Find a set of vectors Find a set of vectors $\{u,v\}$ in $\mathbb{R}^4$ that spans the solution set of the equations:
Vector $u = [\,]$, vector $v = [\,]$.
\begin{eqnarray}
w-x-2y-4z&=&0\\5w+2x+y+3z&=&0
\end{eqnarray}
I have attempted this problem several times. I put it in reduced form which is 
$\begin{bmatrix}
1&&0&&-2&&-4\\0&&1&&\frac{11}{7}&&\frac{23}{7}
\end{bmatrix}$
I am mostly confused on how the variables correspond to the numbers.
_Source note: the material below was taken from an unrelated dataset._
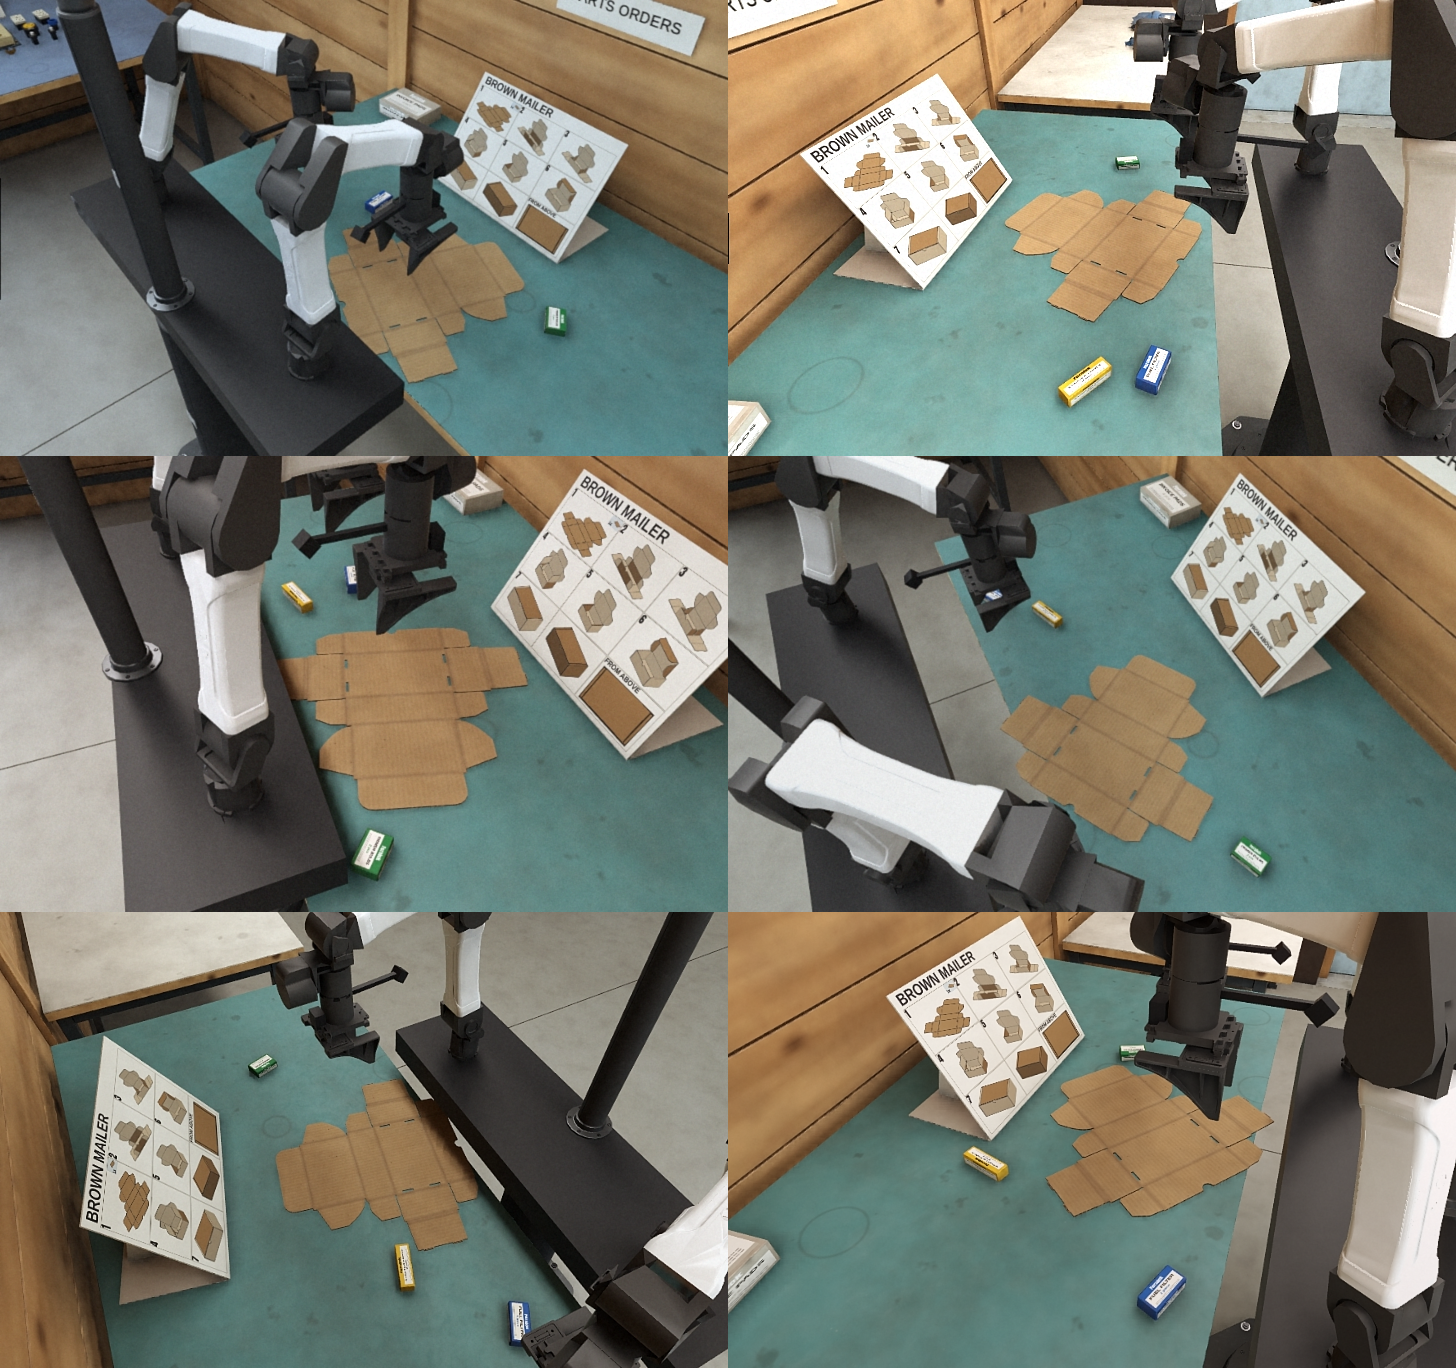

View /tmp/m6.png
Then this leaves my answer at: 
$$ u=[2,-11/7,1,0]\qquad v=[4,-23/7,0,1]$$
 A: Although the approach seems to be correct, there appear to be some errors in the row-reduction which should be as follows:
$\begin{bmatrix}
1&&-1&&-2&&-4\\5&&2&&1&&3
\end{bmatrix}$
Perform operation $-5R_1+R_2\Rightarrow R_2$ to get
$\begin{bmatrix}
1&&-1&&-2&&-4\\0&&7&&11&&23
\end{bmatrix}$
Perform operation $\frac{1}{7}R_2\Rightarrow R_2$ to get
$\begin{bmatrix}
1&&-1&&-2&&-4\\0&&1&&\frac{11}{7}&&\frac{23}{7}
\end{bmatrix}$
Perform operation $R_2+R_1\Rightarrow R_1$ to get
$\begin{bmatrix}
1&&0&&-\frac{3}{7}&&-\frac{5}{7}\\0&&1&&\frac{11}{7}&&\frac{23}{7}
\end{bmatrix}$
This will give
$$ u=\left[-\frac{3}{7},\frac{11}{7},1,0\right]\qquad v=\left[-\frac{5}{7},\frac{23}{7},0,1\right]$$
But if you wish to avoid fractions, you can use any constant multiple of these two vectors, such as
$$ u=\left[-3,11,7,0\right]\qquad v=\left[-5,23,0,7\right]$$
A: Row reduction correspond to and can be directly applied to the equations themselves. 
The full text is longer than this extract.